Fixes are 1: Allow locks to be held recursively. (Probably
create a seperate Mutex class).. Then you can do

  q critical: [q isEmpty not ifTrue:[^q next] ifFalse: [^nil]]

Where since the lock is already held by *this* thread from within
#critical: , the access to accessProtect in 'next' also succeeds.

--

Or, create a seperate method called #nextNoLock that is only to be
invoked from within #critical: and assumes that the lock has been grabbed.

  q critcal: [q isEmpty not ifTrue:[^q nextNoLock]]

--

BTW, it is safe to do

  q size > HighWaterMark   ifFalse: [ q nextPut: 2 ]

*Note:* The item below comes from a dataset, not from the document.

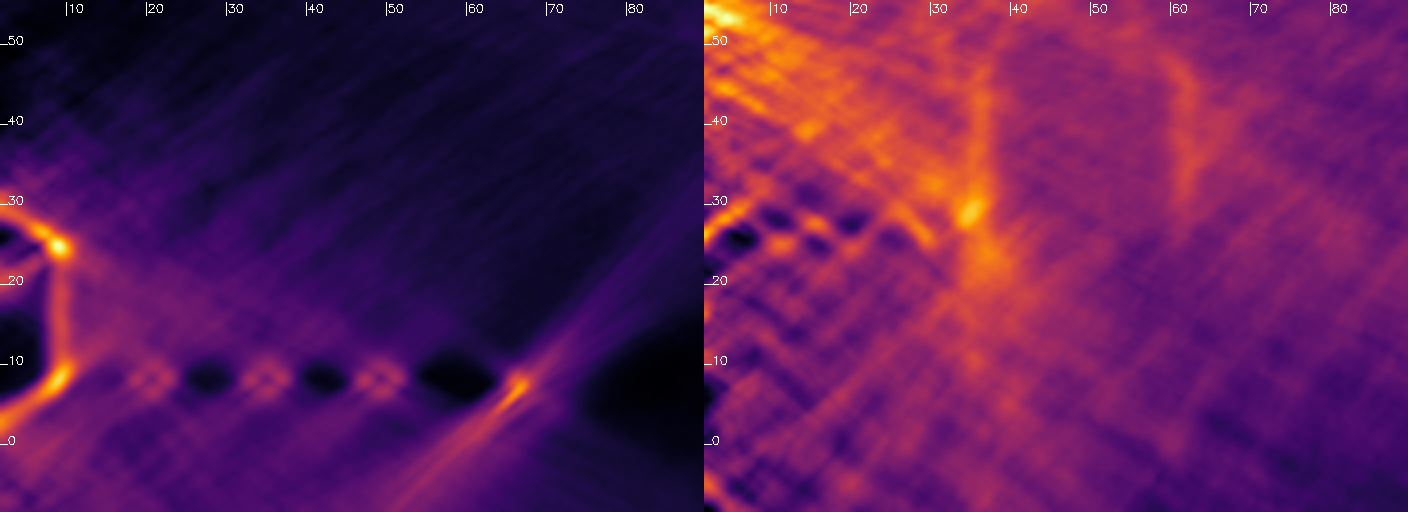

as long as going a *little* over the high water mark isn't bad.. Because
if there are a max of $k$ concurrent threads, the worst case is all $k$ of
them run 'q size' and get the size equal to HighWaterMark. Then all k of
them add one more item.. So in this case, we can bound the used size at:

  HighWaterMark + k

Which shoudn't be that severe of a problem..

>
> Actaully, when I come to think of it #nextOrNil is probably pretty buggy
> too. Since it doesn't wait on the readSemaphore it just might go
> straight by one or more other readers and steal the next object from
> them. This could actually make the queue empty and then we would get a
> 'Error in SharedQueue synchronization' in #next.
>
> Perhaps we should remove #nextOrNil: altogether and rely on #peek
> instead...

I never looked at this function, but that sounds bad.

>
> Hrmph, this class is full of fleas! :-)

Nope.. IMHO, Its more an artifact that multithreading programming is a
bitch. :)

BTW, sorry... Missed this new message on the list.